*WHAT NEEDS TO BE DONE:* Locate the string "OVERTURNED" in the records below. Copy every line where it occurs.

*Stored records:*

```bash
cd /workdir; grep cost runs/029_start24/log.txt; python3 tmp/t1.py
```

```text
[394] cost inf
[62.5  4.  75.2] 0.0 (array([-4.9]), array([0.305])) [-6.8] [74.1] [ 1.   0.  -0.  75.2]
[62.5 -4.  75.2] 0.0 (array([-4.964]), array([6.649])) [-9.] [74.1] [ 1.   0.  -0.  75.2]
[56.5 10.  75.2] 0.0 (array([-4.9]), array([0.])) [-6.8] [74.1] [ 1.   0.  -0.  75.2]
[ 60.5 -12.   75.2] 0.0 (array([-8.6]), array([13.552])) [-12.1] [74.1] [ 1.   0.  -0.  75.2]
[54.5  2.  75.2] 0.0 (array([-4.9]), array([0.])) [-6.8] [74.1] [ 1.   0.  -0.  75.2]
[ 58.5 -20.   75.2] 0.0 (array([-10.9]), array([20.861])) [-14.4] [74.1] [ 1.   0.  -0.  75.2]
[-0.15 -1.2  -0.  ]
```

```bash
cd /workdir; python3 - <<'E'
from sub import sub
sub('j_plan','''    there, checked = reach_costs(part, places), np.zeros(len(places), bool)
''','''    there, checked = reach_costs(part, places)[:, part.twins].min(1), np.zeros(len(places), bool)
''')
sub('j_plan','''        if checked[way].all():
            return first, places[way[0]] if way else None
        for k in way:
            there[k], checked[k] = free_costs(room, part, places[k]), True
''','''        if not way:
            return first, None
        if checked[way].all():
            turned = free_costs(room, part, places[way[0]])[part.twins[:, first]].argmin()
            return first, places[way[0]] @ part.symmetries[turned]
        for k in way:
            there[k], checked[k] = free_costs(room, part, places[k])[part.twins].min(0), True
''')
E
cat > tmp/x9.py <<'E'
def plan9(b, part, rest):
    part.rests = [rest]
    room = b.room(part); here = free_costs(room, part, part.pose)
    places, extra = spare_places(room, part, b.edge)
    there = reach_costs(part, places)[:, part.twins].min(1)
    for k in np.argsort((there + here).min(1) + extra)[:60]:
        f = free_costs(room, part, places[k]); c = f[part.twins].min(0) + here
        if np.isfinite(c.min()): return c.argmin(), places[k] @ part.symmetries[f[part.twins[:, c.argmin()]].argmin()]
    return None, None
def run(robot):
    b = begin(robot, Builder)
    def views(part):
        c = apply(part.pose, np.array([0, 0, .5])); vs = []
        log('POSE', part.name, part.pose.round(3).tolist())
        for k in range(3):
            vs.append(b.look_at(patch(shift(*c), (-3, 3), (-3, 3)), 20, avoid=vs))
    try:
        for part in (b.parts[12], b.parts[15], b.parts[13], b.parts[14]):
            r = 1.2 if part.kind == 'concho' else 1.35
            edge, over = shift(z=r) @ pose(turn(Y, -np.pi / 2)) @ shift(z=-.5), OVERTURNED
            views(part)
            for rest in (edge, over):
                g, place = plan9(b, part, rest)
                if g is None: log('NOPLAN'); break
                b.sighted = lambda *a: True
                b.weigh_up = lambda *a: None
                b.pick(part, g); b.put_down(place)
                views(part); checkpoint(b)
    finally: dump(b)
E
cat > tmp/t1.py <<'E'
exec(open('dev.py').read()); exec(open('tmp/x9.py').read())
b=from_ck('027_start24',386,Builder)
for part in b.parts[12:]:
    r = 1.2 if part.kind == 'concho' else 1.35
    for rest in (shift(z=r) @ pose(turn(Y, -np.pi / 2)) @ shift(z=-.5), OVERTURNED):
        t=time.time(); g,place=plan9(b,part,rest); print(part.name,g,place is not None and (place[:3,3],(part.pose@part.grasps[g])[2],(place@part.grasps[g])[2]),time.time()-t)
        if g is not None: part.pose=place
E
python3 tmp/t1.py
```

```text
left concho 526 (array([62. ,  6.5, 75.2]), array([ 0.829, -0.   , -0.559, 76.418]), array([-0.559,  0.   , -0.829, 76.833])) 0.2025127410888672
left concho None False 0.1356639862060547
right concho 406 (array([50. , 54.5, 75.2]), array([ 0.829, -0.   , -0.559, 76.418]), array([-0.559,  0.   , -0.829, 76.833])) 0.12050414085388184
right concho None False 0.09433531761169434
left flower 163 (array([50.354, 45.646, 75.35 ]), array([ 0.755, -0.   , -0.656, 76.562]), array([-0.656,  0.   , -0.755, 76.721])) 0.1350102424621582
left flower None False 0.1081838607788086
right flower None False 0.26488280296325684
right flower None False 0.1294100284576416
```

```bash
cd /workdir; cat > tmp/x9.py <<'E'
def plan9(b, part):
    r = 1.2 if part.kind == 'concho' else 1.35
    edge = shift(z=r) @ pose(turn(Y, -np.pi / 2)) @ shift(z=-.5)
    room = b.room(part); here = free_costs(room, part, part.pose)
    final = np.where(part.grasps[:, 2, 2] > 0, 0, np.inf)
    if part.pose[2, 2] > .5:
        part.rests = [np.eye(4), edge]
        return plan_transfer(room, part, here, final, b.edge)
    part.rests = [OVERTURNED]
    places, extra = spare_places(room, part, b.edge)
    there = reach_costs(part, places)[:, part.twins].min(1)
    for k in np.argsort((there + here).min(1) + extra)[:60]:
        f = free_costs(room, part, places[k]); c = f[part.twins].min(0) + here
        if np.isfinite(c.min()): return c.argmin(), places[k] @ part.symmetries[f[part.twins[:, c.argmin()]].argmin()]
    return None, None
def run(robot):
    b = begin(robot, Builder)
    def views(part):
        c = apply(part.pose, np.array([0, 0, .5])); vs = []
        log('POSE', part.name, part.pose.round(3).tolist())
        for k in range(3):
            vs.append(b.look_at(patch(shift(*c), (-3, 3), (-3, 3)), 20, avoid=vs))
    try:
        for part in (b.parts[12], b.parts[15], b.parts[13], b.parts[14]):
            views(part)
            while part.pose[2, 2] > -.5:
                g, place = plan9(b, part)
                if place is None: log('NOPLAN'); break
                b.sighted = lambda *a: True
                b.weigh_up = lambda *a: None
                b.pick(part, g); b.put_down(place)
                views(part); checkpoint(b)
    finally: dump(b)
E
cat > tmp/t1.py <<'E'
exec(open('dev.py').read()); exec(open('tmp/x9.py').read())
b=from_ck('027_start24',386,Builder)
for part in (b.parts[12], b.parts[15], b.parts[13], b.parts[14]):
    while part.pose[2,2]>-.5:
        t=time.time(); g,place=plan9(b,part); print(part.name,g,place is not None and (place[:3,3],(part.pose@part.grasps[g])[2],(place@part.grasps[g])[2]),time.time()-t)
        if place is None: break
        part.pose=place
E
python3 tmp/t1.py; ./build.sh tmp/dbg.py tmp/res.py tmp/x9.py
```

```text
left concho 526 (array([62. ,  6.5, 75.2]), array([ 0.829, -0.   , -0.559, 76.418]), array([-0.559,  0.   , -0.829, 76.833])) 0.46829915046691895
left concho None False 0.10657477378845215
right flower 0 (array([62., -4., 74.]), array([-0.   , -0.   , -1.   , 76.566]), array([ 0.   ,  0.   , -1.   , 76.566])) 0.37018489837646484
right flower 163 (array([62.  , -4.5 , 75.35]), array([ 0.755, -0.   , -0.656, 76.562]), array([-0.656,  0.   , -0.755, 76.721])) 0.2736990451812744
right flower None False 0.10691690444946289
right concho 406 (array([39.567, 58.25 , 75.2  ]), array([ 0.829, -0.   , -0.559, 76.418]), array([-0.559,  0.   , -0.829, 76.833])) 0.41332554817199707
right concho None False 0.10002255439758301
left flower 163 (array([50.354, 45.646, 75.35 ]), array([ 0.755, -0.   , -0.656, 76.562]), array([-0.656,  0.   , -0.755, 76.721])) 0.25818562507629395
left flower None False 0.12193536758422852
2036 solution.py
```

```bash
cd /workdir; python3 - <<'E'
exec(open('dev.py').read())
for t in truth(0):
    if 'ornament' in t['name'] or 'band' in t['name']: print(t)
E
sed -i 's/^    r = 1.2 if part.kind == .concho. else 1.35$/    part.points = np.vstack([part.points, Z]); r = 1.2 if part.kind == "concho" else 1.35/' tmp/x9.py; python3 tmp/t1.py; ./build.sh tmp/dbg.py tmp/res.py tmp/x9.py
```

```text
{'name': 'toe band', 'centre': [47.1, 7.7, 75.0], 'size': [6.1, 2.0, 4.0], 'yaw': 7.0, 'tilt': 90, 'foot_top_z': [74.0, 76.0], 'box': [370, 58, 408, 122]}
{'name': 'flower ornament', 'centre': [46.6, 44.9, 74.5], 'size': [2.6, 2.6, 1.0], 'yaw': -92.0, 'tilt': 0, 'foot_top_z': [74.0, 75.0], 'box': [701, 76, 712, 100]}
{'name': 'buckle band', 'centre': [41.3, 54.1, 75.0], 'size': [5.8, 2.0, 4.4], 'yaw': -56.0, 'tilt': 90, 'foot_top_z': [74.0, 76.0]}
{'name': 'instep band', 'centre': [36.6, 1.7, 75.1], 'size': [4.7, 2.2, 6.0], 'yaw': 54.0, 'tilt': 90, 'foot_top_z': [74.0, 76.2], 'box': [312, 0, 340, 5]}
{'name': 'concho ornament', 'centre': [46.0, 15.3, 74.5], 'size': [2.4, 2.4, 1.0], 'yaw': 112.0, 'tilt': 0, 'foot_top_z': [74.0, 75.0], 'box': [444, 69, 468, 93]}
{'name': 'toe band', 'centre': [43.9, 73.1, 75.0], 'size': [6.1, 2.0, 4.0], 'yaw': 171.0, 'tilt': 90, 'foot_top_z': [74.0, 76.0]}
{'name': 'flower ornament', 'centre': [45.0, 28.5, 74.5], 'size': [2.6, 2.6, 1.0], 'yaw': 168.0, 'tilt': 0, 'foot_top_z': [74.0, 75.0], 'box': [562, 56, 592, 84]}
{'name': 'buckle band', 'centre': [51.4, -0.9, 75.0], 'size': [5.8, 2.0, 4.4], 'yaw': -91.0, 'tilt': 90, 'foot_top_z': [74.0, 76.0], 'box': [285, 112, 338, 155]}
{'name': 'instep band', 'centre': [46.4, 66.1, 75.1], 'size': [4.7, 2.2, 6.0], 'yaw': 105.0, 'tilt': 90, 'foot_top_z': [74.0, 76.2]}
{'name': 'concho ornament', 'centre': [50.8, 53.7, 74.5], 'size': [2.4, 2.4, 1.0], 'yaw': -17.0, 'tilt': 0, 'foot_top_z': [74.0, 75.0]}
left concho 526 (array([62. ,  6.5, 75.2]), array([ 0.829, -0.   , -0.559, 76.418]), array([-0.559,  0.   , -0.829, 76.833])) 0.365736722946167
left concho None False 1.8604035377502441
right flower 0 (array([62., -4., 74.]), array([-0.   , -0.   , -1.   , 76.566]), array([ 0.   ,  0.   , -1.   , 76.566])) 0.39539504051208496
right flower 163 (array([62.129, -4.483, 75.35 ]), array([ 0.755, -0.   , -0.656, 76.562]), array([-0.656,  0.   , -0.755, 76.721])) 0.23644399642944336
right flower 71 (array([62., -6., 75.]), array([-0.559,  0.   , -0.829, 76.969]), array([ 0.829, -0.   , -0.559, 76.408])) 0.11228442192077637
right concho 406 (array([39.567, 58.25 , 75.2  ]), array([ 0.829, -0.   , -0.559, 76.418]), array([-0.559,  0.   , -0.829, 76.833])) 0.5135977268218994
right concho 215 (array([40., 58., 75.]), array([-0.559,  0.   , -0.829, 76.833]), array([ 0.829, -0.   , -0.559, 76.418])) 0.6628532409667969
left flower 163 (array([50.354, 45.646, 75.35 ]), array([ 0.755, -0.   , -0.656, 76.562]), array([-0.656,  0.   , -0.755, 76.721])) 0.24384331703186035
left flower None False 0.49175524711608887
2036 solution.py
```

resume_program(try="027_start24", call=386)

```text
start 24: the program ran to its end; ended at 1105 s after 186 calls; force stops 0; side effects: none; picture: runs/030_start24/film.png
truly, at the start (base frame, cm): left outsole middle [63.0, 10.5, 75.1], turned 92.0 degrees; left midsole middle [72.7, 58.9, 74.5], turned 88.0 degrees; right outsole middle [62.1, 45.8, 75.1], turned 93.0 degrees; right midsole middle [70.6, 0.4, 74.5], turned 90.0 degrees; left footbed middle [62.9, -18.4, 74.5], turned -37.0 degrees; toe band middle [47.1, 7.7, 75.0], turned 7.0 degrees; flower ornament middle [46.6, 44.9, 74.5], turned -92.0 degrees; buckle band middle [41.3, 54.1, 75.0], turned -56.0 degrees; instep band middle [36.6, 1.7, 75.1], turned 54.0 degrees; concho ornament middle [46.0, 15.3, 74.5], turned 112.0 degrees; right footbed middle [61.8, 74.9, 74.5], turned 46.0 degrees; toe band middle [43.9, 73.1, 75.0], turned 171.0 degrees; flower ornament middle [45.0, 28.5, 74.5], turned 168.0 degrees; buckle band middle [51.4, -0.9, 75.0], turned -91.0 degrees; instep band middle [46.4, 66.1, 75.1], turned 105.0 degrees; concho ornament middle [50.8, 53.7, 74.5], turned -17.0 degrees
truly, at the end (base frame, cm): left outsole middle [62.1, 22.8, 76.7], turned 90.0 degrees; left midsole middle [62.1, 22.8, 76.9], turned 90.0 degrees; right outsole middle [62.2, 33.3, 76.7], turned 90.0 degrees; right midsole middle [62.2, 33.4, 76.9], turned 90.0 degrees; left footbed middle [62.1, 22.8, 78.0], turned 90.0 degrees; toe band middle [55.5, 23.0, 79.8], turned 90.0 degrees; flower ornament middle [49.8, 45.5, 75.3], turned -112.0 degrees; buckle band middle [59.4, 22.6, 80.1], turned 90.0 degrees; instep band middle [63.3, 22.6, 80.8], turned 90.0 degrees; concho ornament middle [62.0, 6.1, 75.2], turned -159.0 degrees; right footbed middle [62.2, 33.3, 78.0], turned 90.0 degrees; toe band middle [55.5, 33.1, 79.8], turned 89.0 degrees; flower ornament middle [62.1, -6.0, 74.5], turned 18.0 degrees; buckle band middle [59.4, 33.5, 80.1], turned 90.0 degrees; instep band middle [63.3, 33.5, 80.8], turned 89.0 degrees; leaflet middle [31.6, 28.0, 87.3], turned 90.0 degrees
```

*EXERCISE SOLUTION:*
            edge, over = shift(z=r) @ pose(turn(Y, -np.pi / 2)) @ shift(z=-.5), OVERTURNED
    for rest in (shift(z=r) @ pose(turn(Y, -np.pi / 2)) @ shift(z=-.5), OVERTURNED):
    part.rests = [OVERTURNED]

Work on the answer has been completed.